Recently, multiple addresses worth over $20 million have been activated after years of dormancy.
Bitcoin fell below $96,000 on December 22, a drop of about 11% since breaking through $108,000 on December 17, 2024.
Meanwhile, at a block height of 875,560 in the Bitcoin network, a wallet that had been dormant since July 25, 2015, was activated and transferred 44.99 BTC, marking its first activity since creation.
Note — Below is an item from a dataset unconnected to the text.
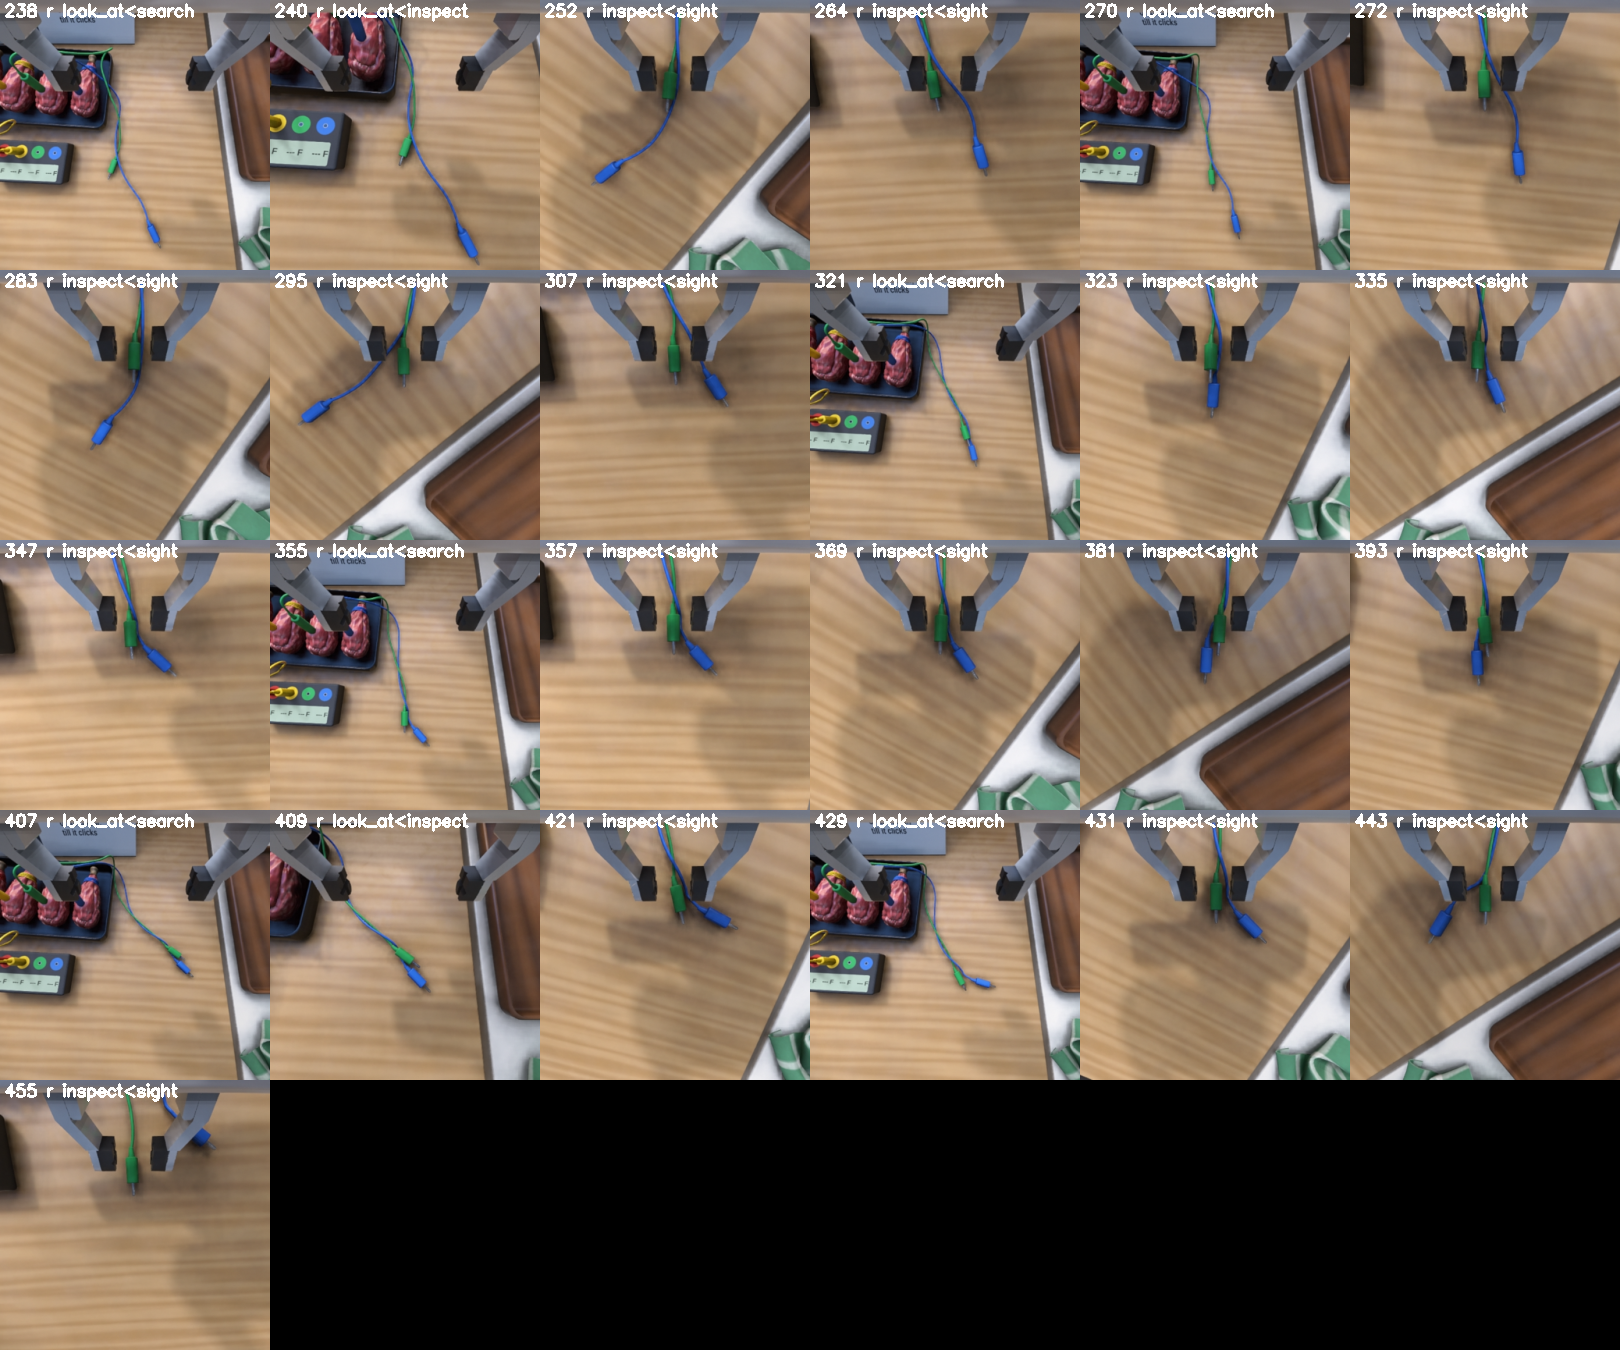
The same user actually transferred a total of 59.99 BTC, moving funds from three old addresses (P2PKH) to two Pay-to-Witness-Public-Key-Hash (P2WPKH) wallets. Of these, 44.99 BTC came from 2015, when the BTC trading price was $290. Then, 43 blocks later, several wallets left over from 2017 became active, transferring a small amount of Bitcoin (0.00000547 BTC) at block 875,603.
This model of sending Bitcoin fragments cleverly conceals larger-scale transfers. Once the satoshis are settled, a newly minted P2WPKH wallet will receive 99.999 BTC, worth $9.7 million at current prices. On Saturday, a wallet that had been dormant for 12 years was activated, transferring 104.99 BTC when BTC was only worth $11, totaling $1,200. Now, these BTC are worth over $10 million. This transfer also migrated from the old P2PKH address to the new P2WPKH address.
BTC continues to flow out of exchanges: Coinbase is accelerating its outflow.
Coinglass data shows that the current Coinbase Pro Bitcoin wallet balance is 733,076.34 BTC, ranking first among CEX; inflows of 16.69 BTC in the past 24 hours, outflows of 14,661.50 BTC in the past 7 days, and outflows of 70,185.16 BTC in the past 30 days.
Binance's Bitcoin wallet balance is 571,802.93 BTC, with inflows of 1,458.46 BTC in the past 24 hours, inflows of 4,199.11 BTC in the past 7 days, and outflows of 10,412.79 BTC in the past 30 days.